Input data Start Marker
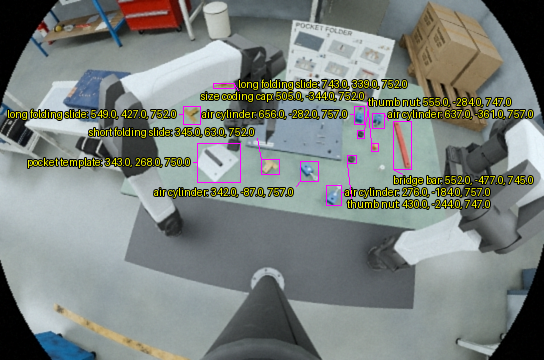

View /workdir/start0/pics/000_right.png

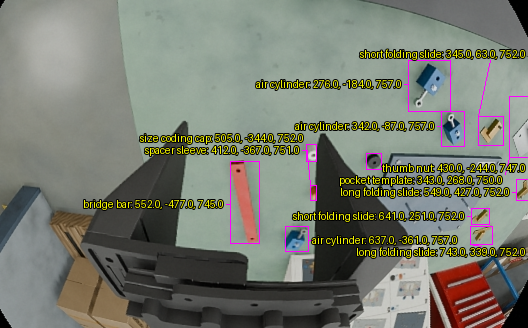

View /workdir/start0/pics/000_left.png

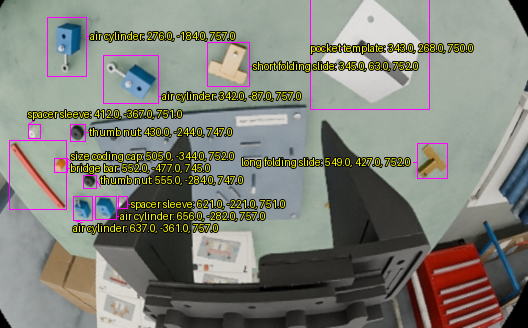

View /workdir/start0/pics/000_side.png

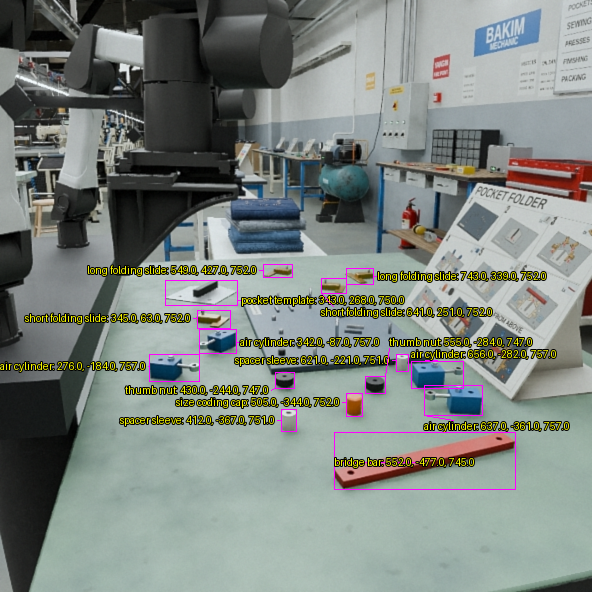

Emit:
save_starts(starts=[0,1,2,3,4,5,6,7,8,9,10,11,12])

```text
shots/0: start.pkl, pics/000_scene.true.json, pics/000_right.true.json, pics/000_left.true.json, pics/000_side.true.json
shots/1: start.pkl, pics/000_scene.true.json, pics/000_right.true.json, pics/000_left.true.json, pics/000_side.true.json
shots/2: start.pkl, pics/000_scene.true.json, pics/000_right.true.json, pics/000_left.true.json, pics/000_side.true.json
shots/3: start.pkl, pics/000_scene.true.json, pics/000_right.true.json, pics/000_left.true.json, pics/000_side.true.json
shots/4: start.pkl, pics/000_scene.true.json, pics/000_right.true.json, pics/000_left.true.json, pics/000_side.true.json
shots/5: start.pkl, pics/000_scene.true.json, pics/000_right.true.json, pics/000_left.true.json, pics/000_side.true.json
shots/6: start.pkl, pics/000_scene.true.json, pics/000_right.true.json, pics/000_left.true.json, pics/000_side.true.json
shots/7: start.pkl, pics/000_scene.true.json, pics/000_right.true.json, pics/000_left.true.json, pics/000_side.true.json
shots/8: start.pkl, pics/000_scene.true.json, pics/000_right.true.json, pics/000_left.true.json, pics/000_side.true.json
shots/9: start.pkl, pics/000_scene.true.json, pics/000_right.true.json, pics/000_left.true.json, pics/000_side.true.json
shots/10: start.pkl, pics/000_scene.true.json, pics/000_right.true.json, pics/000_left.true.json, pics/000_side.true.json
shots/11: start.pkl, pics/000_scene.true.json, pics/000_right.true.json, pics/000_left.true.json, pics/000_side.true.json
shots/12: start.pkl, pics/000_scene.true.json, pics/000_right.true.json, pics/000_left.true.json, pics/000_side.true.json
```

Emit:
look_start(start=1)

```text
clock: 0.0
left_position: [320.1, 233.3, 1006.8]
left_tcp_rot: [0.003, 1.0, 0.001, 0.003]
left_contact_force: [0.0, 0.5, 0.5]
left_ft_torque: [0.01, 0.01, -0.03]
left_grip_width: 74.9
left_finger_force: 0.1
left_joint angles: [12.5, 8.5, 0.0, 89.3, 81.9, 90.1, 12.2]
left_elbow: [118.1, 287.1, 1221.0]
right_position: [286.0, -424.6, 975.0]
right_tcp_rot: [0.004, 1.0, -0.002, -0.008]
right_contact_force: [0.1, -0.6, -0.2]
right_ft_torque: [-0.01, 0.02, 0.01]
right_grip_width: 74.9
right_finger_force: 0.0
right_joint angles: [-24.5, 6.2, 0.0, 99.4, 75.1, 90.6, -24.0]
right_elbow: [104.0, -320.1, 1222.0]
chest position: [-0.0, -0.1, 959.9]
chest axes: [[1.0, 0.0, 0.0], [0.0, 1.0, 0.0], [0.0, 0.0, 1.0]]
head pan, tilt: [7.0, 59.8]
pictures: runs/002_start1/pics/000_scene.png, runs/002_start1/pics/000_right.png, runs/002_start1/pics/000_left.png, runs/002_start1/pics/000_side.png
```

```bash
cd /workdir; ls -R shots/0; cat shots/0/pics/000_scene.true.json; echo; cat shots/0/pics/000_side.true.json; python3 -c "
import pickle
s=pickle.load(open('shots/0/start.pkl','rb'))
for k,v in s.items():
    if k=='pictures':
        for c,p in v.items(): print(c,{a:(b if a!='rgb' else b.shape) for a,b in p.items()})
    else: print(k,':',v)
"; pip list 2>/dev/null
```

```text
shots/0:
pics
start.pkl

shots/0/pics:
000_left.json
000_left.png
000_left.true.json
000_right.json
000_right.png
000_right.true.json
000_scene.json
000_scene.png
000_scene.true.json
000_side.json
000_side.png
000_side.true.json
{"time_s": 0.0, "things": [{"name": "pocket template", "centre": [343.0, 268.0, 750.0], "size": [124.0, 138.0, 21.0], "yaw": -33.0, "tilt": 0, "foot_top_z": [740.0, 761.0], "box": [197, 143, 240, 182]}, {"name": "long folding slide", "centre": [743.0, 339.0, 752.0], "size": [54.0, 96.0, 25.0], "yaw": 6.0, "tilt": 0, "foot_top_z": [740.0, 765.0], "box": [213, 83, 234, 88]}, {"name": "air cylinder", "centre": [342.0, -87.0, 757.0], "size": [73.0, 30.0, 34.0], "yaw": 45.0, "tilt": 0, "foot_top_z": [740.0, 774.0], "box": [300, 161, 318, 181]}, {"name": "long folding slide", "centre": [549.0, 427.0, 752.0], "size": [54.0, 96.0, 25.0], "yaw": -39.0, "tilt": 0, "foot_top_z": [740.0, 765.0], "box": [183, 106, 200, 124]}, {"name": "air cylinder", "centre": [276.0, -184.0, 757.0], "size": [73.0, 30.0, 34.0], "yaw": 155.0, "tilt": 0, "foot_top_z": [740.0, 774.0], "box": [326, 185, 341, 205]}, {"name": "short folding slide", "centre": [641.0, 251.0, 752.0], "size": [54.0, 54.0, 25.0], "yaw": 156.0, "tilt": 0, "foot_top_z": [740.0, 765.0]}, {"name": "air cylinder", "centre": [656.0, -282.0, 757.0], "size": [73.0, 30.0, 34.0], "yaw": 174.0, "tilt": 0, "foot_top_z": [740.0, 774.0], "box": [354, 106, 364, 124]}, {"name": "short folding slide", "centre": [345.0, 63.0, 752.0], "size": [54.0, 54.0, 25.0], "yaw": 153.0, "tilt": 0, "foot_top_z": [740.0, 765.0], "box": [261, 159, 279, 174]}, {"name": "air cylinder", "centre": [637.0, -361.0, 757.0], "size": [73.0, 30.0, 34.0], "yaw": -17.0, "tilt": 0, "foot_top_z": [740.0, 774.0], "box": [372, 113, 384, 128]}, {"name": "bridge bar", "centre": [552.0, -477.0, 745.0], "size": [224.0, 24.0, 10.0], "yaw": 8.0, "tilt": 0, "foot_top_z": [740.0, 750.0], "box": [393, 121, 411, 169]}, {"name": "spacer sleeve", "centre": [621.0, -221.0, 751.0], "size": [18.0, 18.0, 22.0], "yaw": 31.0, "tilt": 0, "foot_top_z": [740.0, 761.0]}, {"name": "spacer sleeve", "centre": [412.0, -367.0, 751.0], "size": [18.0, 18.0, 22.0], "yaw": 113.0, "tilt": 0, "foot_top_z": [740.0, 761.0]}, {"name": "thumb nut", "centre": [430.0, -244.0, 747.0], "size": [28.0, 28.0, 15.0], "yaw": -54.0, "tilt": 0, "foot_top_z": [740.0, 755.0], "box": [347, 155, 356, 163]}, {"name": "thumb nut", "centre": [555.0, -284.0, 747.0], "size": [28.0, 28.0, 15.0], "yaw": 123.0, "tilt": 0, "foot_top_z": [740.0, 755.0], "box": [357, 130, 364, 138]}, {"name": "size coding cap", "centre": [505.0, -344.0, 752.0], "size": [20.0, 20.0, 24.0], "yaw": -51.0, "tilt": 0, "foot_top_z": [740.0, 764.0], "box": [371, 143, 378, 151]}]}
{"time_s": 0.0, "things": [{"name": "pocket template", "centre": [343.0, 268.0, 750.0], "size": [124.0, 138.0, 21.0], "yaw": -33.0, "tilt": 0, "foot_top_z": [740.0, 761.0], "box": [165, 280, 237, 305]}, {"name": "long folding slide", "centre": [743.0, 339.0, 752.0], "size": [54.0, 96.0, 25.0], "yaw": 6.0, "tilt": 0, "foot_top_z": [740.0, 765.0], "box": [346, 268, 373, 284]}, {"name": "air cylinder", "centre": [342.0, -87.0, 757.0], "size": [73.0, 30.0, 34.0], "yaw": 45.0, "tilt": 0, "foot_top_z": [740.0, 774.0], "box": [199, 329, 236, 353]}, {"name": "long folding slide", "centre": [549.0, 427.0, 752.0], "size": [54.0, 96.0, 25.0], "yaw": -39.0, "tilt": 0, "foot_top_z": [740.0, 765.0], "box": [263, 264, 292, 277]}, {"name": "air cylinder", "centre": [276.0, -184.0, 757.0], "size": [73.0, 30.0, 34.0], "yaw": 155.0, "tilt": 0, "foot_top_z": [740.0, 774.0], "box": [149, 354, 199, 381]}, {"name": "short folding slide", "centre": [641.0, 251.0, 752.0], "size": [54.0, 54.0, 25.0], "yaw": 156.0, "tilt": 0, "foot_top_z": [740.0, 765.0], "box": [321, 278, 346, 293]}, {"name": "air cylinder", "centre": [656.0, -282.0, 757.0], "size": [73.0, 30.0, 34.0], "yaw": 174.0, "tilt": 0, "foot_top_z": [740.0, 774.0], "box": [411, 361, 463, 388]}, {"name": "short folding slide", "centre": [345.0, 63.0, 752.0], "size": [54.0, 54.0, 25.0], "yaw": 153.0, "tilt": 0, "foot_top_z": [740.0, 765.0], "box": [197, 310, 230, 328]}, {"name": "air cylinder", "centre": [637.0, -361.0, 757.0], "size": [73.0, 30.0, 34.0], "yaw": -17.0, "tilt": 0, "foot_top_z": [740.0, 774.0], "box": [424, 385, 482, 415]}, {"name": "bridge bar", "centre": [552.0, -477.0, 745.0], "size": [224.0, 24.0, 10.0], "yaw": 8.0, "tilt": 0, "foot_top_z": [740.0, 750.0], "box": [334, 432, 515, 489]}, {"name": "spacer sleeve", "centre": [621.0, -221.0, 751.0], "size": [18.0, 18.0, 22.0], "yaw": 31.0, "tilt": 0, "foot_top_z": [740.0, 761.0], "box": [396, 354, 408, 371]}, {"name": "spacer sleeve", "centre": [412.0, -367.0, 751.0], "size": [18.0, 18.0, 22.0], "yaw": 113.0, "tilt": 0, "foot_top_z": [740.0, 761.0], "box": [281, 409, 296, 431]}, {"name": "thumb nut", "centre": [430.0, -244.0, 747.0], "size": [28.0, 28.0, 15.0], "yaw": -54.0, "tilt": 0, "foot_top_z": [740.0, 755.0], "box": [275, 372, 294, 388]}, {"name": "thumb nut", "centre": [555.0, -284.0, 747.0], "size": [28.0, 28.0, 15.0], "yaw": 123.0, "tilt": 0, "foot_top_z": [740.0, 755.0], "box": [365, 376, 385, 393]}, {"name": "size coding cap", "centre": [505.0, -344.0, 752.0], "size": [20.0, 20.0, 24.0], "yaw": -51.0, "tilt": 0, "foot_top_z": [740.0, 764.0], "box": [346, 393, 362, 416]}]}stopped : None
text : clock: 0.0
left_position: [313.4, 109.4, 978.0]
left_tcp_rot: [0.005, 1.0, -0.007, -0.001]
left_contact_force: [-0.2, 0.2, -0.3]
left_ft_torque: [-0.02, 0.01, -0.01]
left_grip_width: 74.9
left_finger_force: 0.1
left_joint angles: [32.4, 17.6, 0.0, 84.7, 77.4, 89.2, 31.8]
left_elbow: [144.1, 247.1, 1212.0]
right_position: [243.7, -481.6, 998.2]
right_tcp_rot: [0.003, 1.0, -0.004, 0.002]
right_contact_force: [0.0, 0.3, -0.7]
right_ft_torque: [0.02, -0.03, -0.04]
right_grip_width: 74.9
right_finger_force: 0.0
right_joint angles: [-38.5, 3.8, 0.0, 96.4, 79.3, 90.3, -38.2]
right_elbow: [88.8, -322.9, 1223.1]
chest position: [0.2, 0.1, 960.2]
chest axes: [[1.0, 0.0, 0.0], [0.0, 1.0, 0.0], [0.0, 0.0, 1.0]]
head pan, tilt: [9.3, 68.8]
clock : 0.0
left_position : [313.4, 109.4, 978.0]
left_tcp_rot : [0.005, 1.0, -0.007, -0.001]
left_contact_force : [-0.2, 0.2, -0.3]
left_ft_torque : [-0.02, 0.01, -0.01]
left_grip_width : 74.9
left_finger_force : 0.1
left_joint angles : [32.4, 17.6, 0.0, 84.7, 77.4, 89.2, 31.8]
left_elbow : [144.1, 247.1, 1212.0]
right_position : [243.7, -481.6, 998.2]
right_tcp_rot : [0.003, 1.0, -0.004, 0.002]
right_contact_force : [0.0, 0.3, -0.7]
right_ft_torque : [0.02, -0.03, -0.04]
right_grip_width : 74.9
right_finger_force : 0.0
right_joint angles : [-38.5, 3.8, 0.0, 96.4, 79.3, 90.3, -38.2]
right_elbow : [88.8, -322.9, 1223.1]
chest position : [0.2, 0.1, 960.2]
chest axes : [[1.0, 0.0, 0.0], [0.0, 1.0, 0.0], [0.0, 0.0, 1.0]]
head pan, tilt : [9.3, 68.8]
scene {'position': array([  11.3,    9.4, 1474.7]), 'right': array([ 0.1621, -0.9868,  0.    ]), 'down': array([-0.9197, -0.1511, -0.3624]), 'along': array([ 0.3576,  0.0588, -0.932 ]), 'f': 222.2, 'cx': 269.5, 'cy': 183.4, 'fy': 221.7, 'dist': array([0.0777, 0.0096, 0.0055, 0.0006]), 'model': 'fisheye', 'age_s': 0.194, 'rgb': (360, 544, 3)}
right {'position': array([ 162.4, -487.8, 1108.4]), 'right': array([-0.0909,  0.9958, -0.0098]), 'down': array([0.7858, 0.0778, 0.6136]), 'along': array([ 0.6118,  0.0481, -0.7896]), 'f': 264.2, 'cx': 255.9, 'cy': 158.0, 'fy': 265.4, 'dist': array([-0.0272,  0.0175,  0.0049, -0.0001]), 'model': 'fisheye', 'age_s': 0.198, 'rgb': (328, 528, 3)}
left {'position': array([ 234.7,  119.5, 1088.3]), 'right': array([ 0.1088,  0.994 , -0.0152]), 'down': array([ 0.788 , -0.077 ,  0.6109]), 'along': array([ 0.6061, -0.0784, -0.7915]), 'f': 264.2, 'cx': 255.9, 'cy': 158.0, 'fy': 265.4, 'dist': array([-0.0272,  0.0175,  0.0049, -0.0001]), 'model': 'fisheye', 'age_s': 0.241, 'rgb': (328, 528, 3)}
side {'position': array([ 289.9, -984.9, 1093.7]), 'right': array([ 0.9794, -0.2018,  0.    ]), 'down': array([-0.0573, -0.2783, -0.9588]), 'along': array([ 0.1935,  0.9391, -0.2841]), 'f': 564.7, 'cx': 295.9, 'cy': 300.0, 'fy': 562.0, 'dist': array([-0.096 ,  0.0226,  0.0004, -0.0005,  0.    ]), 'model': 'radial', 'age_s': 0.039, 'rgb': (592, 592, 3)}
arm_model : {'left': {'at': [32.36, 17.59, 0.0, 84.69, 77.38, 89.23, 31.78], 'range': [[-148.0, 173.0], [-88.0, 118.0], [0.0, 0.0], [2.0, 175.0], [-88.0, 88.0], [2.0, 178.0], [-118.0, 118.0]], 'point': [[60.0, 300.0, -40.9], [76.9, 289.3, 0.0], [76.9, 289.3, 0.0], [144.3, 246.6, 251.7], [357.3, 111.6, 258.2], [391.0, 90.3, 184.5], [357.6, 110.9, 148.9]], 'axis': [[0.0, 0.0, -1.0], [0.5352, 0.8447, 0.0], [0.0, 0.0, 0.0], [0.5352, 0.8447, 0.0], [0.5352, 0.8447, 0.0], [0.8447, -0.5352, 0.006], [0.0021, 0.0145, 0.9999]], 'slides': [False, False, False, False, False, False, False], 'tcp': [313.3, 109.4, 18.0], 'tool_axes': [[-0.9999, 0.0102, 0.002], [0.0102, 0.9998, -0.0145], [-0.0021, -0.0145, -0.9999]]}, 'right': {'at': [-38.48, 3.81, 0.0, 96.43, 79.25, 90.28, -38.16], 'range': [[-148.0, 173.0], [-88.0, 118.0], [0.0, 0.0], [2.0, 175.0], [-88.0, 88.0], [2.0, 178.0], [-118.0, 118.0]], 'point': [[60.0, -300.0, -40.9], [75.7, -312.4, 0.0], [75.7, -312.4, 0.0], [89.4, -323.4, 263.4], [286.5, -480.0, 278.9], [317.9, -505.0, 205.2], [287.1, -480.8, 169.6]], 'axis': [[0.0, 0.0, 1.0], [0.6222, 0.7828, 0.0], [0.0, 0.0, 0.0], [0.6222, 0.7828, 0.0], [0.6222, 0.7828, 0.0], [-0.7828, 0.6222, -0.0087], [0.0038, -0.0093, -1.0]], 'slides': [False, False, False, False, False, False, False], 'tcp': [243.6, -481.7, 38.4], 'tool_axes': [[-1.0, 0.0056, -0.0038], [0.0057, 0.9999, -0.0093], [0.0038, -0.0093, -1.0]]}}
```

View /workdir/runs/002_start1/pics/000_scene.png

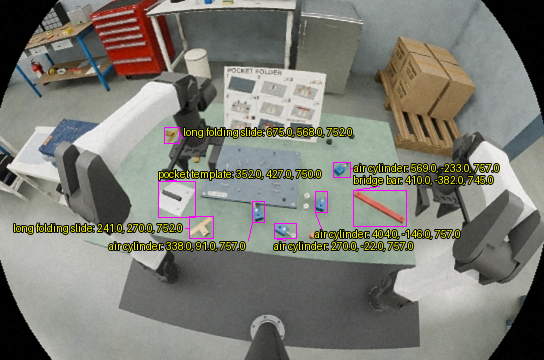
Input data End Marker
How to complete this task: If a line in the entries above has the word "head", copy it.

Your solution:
head pan, tilt: [7.0, 59.8]
head pan, tilt: [9.3, 68.8]
head pan, tilt : [9.3, 68.8]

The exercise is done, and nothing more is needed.